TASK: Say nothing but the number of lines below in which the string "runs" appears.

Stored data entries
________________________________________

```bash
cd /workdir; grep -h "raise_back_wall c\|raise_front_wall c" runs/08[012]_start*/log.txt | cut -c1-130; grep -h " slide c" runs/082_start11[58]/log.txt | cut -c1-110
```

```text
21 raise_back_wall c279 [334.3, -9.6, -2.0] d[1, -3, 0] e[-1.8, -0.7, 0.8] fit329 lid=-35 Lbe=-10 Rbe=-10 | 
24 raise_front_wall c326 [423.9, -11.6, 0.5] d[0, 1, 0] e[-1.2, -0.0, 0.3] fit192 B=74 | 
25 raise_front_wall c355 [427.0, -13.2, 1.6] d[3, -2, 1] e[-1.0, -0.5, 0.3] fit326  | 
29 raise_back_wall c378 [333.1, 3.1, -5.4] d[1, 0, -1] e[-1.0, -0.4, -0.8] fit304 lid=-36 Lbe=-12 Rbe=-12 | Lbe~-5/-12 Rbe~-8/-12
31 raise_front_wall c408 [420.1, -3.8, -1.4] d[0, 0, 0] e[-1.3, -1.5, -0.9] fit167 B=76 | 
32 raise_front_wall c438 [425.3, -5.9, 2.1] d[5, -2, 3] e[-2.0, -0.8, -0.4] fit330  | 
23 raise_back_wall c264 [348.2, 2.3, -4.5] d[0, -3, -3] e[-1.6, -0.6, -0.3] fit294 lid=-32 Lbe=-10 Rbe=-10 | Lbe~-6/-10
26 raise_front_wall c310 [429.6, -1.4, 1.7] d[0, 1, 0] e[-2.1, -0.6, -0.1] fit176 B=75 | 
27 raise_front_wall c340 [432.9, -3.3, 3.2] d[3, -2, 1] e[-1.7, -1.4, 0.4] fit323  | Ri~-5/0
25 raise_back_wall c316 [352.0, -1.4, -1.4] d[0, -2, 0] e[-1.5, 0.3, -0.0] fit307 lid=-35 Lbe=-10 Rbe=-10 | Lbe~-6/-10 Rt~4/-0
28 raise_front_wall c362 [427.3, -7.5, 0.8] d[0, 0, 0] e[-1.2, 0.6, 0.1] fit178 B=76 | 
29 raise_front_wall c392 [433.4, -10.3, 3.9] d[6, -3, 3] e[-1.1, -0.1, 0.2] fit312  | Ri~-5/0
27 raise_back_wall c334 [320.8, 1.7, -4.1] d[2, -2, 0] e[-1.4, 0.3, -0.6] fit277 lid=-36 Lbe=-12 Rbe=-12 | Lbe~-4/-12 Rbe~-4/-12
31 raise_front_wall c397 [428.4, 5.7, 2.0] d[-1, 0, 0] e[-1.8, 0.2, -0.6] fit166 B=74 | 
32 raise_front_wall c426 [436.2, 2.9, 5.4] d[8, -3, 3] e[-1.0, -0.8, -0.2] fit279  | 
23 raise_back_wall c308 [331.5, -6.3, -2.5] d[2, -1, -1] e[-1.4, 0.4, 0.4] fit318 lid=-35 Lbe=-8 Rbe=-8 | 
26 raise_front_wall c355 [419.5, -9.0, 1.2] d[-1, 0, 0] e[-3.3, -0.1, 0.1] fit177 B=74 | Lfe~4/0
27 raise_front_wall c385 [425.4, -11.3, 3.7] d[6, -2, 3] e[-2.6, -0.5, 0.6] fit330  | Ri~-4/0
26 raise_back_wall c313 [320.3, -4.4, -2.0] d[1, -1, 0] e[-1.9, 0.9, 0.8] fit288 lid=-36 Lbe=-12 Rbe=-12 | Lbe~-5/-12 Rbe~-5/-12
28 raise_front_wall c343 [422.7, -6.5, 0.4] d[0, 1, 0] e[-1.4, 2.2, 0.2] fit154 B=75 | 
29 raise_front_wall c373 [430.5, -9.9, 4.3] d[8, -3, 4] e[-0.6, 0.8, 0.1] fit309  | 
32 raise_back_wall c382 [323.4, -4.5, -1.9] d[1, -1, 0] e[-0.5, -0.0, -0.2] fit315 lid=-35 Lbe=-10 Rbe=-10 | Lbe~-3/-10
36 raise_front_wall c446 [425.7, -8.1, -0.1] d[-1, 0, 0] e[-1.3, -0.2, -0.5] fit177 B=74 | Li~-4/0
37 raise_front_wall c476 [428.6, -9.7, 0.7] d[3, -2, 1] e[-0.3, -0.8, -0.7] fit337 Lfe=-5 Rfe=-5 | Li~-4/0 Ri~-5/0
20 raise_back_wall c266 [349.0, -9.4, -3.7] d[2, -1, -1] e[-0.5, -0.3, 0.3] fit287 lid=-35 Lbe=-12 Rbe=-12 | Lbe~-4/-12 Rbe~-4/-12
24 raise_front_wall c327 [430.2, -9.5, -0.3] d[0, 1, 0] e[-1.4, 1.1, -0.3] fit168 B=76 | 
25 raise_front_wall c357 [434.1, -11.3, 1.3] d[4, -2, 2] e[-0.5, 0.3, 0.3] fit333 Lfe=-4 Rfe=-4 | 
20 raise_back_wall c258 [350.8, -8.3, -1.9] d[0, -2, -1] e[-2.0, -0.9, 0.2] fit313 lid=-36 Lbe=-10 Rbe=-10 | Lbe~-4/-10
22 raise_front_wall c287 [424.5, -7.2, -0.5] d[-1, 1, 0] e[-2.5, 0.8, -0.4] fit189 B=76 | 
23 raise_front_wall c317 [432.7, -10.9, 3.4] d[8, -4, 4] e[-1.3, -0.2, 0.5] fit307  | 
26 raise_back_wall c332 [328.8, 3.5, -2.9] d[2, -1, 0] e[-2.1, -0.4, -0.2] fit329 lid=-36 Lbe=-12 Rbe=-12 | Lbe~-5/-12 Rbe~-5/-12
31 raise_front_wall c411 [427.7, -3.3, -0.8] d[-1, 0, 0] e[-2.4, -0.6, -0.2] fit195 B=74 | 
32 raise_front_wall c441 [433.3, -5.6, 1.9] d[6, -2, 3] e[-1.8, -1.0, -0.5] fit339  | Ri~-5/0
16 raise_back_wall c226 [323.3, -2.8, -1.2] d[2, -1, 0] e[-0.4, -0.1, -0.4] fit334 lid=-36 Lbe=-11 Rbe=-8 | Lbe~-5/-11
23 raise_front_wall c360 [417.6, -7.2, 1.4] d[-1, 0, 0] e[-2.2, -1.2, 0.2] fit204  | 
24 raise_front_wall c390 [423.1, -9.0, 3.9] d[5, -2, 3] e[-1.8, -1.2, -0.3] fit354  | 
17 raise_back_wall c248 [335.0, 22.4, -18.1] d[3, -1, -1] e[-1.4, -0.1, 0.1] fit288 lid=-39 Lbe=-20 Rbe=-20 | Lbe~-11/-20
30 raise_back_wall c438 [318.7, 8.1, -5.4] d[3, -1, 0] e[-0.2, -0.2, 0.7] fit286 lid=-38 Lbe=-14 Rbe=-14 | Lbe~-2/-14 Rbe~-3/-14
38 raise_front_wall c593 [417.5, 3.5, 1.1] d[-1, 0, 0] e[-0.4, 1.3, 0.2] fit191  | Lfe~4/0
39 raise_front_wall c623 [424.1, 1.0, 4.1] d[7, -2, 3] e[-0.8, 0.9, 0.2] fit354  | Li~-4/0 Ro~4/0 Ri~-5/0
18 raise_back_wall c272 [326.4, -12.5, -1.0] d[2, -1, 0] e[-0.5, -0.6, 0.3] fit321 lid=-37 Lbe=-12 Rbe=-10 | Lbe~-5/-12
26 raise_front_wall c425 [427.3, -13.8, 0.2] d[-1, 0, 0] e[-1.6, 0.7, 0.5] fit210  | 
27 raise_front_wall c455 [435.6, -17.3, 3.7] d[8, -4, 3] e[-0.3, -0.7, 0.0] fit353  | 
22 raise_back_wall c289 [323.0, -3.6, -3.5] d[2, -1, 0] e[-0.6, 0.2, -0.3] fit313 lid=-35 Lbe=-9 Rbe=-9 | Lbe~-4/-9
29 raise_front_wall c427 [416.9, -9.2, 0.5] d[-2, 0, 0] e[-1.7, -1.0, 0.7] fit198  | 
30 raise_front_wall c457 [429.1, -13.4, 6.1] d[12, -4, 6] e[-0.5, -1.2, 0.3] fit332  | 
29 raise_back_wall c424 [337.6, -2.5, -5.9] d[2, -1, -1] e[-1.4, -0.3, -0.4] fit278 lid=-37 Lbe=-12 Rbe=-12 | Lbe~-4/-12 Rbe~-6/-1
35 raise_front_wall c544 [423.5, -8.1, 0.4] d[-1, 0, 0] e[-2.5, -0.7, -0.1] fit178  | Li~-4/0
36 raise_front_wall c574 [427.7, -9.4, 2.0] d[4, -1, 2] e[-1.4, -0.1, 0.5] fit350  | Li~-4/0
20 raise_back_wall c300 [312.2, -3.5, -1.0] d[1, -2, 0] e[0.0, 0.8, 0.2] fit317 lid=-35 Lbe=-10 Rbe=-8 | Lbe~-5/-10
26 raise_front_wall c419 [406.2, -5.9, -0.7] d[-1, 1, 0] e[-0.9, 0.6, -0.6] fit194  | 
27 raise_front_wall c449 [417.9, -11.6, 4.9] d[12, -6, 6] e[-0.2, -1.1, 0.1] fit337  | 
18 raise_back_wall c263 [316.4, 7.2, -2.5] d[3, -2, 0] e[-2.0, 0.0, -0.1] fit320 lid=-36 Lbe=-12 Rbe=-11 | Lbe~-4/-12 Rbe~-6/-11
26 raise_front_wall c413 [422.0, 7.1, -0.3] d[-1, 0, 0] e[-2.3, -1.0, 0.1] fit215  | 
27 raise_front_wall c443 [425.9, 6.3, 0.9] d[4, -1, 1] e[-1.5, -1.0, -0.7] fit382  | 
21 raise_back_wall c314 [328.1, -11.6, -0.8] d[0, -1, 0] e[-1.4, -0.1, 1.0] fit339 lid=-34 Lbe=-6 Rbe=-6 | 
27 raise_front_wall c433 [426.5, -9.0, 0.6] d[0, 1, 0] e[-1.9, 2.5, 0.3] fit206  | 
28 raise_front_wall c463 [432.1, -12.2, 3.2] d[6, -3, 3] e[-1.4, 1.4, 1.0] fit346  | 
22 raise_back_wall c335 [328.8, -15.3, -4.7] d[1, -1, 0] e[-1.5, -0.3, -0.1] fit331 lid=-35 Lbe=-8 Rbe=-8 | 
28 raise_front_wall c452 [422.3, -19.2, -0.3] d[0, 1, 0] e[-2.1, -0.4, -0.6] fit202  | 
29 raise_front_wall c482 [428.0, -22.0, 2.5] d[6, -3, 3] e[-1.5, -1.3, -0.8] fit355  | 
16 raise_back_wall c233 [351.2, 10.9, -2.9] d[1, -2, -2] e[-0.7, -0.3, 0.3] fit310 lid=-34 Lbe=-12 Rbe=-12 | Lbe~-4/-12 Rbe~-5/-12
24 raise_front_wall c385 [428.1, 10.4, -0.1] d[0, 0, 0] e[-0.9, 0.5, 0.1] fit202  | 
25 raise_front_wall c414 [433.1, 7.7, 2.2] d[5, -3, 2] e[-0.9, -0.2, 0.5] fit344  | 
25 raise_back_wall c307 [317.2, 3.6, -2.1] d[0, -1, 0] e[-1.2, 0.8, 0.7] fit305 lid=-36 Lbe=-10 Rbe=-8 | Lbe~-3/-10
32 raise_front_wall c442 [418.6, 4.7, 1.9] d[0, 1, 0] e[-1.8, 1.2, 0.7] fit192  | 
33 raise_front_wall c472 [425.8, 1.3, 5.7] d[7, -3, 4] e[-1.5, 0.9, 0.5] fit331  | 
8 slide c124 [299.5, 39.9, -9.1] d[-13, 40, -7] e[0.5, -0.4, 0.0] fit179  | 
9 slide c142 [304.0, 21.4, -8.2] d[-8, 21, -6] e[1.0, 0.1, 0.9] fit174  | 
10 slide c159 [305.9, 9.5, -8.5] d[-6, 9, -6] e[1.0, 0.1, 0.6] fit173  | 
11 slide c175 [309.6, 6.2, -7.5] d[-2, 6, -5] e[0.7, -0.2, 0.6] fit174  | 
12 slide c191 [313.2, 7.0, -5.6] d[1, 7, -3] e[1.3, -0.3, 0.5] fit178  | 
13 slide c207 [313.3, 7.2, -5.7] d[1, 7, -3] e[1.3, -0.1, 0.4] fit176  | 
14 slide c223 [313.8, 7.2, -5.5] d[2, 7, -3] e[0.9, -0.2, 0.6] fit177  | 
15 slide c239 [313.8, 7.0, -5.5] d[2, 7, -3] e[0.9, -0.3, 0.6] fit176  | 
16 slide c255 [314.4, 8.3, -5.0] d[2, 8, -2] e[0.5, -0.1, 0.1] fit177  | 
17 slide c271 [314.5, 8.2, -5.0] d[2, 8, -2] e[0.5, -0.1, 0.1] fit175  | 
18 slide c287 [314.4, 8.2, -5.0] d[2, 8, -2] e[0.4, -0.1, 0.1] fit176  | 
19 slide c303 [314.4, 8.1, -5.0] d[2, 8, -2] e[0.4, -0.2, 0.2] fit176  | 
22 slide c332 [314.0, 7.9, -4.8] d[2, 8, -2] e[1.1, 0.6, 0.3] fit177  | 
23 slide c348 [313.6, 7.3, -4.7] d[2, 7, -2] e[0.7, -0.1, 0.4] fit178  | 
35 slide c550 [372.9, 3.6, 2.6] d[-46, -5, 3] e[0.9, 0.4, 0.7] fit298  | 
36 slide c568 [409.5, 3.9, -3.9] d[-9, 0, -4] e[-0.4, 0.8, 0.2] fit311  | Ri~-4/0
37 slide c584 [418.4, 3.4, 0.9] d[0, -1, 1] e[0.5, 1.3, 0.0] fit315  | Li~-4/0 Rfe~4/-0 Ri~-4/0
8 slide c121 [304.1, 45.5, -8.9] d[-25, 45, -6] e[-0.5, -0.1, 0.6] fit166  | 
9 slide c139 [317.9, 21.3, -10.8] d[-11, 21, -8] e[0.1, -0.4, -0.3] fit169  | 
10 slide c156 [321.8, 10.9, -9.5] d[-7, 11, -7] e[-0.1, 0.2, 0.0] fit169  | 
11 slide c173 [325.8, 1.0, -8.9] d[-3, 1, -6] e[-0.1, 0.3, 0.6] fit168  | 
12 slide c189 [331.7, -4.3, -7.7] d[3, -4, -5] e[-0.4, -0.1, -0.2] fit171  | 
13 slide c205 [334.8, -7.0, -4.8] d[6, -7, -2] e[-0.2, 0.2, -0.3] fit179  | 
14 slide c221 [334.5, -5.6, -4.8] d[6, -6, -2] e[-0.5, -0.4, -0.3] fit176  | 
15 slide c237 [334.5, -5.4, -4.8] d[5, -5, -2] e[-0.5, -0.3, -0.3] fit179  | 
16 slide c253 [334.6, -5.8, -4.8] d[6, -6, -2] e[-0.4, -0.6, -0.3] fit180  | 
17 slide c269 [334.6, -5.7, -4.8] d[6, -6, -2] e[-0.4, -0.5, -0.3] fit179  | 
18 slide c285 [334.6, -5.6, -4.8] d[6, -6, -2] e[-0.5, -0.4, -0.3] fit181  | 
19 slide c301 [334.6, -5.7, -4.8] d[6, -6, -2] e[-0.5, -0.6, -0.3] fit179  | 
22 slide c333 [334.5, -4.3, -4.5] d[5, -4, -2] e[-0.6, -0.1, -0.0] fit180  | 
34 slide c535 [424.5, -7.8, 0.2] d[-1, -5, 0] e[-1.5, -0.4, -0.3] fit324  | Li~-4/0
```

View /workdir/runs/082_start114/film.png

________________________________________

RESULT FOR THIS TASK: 2